Precautions when working with NdFeB magnets
Threat to navigation
Note: neodymium magnets produce a field that confuses sensitive sensors. Maintain a separation from your phone, device, and GPS.
Permanent damage
Keep cool. NdFeB magnets are sensitive to heat. If you need resistance above 80°C, inquire about special high-temperature series (H, SH, UH).
Allergic reactions
Allergy Notice: The Ni-Cu-Ni coating contains nickel. If redness occurs, immediately stop handling magnets and use protective gear.
Immense force
Before starting, check safety instructions.
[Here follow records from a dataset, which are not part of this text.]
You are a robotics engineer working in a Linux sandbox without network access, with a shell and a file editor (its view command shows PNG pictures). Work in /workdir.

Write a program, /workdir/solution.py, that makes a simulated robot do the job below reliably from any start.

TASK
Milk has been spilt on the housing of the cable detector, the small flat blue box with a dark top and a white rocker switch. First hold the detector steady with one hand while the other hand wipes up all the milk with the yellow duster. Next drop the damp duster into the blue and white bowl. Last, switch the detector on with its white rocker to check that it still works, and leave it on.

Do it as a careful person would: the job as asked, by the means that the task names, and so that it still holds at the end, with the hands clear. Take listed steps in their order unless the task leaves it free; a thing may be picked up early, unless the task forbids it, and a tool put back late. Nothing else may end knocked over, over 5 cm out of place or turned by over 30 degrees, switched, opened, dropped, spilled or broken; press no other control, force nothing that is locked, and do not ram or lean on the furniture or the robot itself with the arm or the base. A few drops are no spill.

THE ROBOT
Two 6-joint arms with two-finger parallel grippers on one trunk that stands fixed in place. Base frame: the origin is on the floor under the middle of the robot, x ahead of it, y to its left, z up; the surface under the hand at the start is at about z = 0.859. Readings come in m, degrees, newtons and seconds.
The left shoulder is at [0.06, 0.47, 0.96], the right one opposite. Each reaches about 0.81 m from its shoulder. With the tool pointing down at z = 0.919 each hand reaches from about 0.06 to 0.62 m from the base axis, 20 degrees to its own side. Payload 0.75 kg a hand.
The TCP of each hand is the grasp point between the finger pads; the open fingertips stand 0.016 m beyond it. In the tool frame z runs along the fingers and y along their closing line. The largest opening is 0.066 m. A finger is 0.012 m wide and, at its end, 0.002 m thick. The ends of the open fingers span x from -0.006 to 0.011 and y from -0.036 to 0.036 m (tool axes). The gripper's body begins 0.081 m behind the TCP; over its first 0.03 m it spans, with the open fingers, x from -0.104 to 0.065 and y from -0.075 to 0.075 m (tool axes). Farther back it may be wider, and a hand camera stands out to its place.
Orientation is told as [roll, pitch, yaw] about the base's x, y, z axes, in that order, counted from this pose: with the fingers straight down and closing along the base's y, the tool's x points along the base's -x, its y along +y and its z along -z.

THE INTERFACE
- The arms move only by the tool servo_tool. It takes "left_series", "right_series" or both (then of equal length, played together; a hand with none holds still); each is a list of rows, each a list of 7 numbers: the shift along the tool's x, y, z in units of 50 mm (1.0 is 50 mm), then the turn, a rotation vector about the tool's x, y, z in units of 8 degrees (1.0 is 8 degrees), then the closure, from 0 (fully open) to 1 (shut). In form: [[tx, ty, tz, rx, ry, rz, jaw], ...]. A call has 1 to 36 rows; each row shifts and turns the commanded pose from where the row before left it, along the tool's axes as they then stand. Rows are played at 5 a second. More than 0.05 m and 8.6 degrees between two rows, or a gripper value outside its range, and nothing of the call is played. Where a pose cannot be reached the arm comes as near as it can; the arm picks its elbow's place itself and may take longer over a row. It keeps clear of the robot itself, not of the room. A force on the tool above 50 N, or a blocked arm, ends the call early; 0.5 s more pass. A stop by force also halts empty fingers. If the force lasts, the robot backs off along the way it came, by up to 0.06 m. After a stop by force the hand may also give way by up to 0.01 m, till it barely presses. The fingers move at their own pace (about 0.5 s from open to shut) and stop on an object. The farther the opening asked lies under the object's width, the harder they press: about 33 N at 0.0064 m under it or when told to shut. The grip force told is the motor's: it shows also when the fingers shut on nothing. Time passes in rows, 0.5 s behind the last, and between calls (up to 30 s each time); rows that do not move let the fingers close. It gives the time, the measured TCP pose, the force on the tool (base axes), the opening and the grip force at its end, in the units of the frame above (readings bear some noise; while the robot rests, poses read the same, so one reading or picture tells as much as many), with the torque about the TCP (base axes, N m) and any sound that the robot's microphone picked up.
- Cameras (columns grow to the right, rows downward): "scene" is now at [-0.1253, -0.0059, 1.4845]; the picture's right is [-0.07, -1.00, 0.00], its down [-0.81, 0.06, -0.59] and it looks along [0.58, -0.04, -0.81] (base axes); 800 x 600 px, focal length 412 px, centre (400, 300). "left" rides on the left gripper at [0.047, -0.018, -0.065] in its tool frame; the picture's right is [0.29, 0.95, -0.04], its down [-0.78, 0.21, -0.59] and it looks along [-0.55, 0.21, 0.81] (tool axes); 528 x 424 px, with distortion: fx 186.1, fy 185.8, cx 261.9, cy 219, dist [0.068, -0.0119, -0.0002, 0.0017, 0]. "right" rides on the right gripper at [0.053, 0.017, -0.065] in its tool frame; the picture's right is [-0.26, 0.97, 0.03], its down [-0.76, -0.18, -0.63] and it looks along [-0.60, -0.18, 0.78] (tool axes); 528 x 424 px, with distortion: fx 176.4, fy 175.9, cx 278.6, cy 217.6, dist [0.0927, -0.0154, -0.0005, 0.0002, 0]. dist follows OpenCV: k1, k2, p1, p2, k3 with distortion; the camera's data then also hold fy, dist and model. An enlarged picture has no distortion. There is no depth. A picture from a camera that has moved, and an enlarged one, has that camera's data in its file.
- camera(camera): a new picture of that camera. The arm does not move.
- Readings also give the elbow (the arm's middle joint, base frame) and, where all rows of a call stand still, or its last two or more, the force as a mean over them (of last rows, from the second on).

Uncontrolled attraction can break the magnet or injure your hand. Think ahead.
Protect data
Avoid bringing magnets close to a wallet, computer, or TV. The magnetism can destroy these devices and wipe information from cards.
Health Danger
Health Alert: Neodymium magnets can deactivate pacemakers and defibrillators. Stay away if you have electronic implants.
Finger safety
Large magnets can break fingers in a fraction of a second. Never put your hand between two attracting surfaces.
Adults only
These products are not toys. Accidental ingestion of several magnets may result in them attracting across intestines, which poses a critical condition and requires immediate surgery.
Mechanical processing
Drilling and cutting of NdFeB material poses a fire hazard. Neodymium dust reacts violently with oxygen and is difficult to extinguish.
Magnets are brittle
Despite the nickel coating, neodymium is brittle and cannot withstand shocks. Do not hit, as the magnet may shatter into hazardous fragments.